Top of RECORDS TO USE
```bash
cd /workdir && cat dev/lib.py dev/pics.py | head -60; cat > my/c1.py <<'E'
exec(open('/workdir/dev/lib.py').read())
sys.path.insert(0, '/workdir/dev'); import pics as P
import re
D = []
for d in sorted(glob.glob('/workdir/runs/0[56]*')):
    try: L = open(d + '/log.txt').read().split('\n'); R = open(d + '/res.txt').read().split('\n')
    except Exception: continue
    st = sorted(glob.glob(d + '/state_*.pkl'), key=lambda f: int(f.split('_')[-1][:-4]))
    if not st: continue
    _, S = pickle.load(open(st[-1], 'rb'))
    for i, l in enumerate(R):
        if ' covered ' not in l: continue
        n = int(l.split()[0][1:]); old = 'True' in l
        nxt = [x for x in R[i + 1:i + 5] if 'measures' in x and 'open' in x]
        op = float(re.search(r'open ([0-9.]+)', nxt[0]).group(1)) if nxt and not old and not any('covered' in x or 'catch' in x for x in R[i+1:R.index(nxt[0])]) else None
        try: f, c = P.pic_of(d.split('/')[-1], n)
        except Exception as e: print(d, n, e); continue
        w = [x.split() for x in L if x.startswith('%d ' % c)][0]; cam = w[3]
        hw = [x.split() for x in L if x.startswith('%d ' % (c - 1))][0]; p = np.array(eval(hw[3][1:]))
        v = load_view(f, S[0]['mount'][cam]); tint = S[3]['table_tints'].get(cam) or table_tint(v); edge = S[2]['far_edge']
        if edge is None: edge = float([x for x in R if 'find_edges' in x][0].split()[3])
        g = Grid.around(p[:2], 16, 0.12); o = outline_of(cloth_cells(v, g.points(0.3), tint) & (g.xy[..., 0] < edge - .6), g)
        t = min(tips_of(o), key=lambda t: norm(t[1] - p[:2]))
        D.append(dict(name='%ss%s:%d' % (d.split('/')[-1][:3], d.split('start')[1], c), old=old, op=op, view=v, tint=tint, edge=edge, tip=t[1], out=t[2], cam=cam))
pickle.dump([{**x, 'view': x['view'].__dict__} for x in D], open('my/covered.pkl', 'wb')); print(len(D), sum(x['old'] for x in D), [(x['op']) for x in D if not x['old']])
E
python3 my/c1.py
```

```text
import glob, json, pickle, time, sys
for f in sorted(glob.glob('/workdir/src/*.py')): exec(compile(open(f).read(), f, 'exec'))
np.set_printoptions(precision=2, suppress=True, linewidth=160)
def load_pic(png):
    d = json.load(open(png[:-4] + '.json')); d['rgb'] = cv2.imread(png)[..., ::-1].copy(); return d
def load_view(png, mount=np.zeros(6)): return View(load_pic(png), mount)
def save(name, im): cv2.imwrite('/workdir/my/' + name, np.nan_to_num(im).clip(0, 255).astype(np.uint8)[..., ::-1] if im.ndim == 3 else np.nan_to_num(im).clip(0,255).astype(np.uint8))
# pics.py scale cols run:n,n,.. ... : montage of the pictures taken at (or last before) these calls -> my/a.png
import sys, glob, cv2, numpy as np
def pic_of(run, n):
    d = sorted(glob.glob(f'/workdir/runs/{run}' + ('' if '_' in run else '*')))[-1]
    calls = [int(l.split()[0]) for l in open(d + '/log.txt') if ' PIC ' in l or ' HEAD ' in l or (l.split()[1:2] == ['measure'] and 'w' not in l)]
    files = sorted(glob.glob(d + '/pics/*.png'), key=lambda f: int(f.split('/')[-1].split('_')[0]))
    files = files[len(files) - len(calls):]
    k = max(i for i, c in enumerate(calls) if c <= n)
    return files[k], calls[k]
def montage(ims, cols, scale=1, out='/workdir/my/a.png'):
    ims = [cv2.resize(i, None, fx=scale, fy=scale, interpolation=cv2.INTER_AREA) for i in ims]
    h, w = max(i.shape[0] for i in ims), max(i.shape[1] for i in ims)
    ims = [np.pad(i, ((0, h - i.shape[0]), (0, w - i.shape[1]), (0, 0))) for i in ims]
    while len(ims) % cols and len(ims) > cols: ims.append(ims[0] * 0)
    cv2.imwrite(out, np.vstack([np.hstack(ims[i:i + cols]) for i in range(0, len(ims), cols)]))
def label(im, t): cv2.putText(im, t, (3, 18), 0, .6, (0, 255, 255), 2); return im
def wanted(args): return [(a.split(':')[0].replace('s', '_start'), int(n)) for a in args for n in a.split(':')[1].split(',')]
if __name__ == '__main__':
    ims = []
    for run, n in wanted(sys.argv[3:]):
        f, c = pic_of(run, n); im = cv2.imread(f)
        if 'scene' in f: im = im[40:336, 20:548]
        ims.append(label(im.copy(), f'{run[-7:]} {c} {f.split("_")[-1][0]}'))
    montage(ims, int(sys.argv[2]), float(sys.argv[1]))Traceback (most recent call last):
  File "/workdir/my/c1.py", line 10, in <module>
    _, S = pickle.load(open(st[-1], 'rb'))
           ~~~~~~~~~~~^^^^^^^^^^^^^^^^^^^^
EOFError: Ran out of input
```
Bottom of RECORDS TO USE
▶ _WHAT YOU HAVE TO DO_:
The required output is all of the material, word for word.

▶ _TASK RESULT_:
```bash
cd /workdir && cat dev/lib.py dev/pics.py | head -60; cat > my/c1.py <<'E'
exec(open('/workdir/dev/lib.py').read())
sys.path.insert(0, '/workdir/dev'); import pics as P
import re
D = []
for d in sorted(glob.glob('/workdir/runs/0[56]*')):
    try: L = open(d + '/log.txt').read().split('\n'); R = open(d + '/res.txt').read().split('\n')
    except Exception: continue
    st = sorted(glob.glob(d + '/state_*.pkl'), key=lambda f: int(f.split('_')[-1][:-4]))
    if not st: continue
    _, S = pickle.load(open(st[-1], 'rb'))
    for i, l in enumerate(R):
        if ' covered ' not in l: continue
        n = int(l.split()[0][1:]); old = 'True' in l
        nxt = [x for x in R[i + 1:i + 5] if 'measures' in x and 'open' in x]
        op = float(re.search(r'open ([0-9.]+)', nxt[0]).group(1)) if nxt and not old and not any('covered' in x or 'catch' in x for x in R[i+1:R.index(nxt[0])]) else None
        try: f, c = P.pic_of(d.split('/')[-1], n)
        except Exception as e: print(d, n, e); continue
        w = [x.split() for x in L if x.startswith('%d ' % c)][0]; cam = w[3]
        hw = [x.split() for x in L if x.startswith('%d ' % (c - 1))][0]; p = np.array(eval(hw[3][1:]))
        v = load_view(f, S[0]['mount'][cam]); tint = S[3]['table_tints'].get(cam) or table_tint(v); edge = S[2]['far_edge']
        if edge is None: edge = float([x for x in R if 'find_edges' in x][0].split()[3])
        g = Grid.around(p[:2], 16, 0.12); o = outline_of(cloth_cells(v, g.points(0.3), tint) & (g.xy[..., 0] < edge - .6), g)
        t = min(tips_of(o), key=lambda t: norm(t[1] - p[:2]))
        D.append(dict(name='%ss%s:%d' % (d.split('/')[-1][:3], d.split('start')[1], c), old=old, op=op, view=v, tint=tint, edge=edge, tip=t[1], out=t[2], cam=cam))
pickle.dump([{**x, 'view': x['view'].__dict__} for x in D], open('my/covered.pkl', 'wb')); print(len(D), sum(x['old'] for x in D), [(x['op']) for x in D if not x['old']])
E
python3 my/c1.py
```

```text
import glob, json, pickle, time, sys
for f in sorted(glob.glob('/workdir/src/*.py')): exec(compile(open(f).read(), f, 'exec'))
np.set_printoptions(precision=2, suppress=True, linewidth=160)
def load_pic(png):
    d = json.load(open(png[:-4] + '.json')); d['rgb'] = cv2.imread(png)[..., ::-1].copy(); return d
def load_view(png, mount=np.zeros(6)): return View(load_pic(png), mount)
def save(name, im): cv2.imwrite('/workdir/my/' + name, np.nan_to_num(im).clip(0, 255).astype(np.uint8)[..., ::-1] if im.ndim == 3 else np.nan_to_num(im).clip(0,255).astype(np.uint8))
# pics.py scale cols run:n,n,.. ... : montage of the pictures taken at (or last before) these calls -> my/a.png
import sys, glob, cv2, numpy as np
def pic_of(run, n):
    d = sorted(glob.glob(f'/workdir/runs/{run}' + ('' if '_' in run else '*')))[-1]
    calls = [int(l.split()[0]) for l in open(d + '/log.txt') if ' PIC ' in l or ' HEAD ' in l or (l.split()[1:2] == ['measure'] and 'w' not in l)]
    files = sorted(glob.glob(d + '/pics/*.png'), key=lambda f: int(f.split('/')[-1].split('_')[0]))
    files = files[len(files) - len(calls):]
    k = max(i for i, c in enumerate(calls) if c <= n)
    return files[k], calls[k]
def montage(ims, cols, scale=1, out='/workdir/my/a.png'):
    ims = [cv2.resize(i, None, fx=scale, fy=scale, interpolation=cv2.INTER_AREA) for i in ims]
    h, w = max(i.shape[0] for i in ims), max(i.shape[1] for i in ims)
    ims = [np.pad(i, ((0, h - i.shape[0]), (0, w - i.shape[1]), (0, 0))) for i in ims]
    while len(ims) % cols and len(ims) > cols: ims.append(ims[0] * 0)
    cv2.imwrite(out, np.vstack([np.hstack(ims[i:i + cols]) for i in range(0, len(ims), cols)]))
def label(im, t): cv2.putText(im, t, (3, 18), 0, .6, (0, 255, 255), 2); return im
def wanted(args): return [(a.split(':')[0].replace('s', '_start'), int(n)) for a in args for n in a.split(':')[1].split(',')]
if __name__ == '__main__':
    ims = []
    for run, n in wanted(sys.argv[3:]):
        f, c = pic_of(run, n); im = cv2.imread(f)
        if 'scene' in f: im = im[40:336, 20:548]
        ims.append(label(im.copy(), f'{run[-7:]} {c} {f.split("_")[-1][0]}'))
    montage(ims, int(sys.argv[2]), float(sys.argv[1]))Traceback (most recent call last):
  File "/workdir/my/c1.py", line 10, in <module>
    _, S = pickle.load(open(st[-1], 'rb'))
           ~~~~~~~~~~~^^^^^^^^^^^^^^^^^^^^
EOFError: Ran out of input
```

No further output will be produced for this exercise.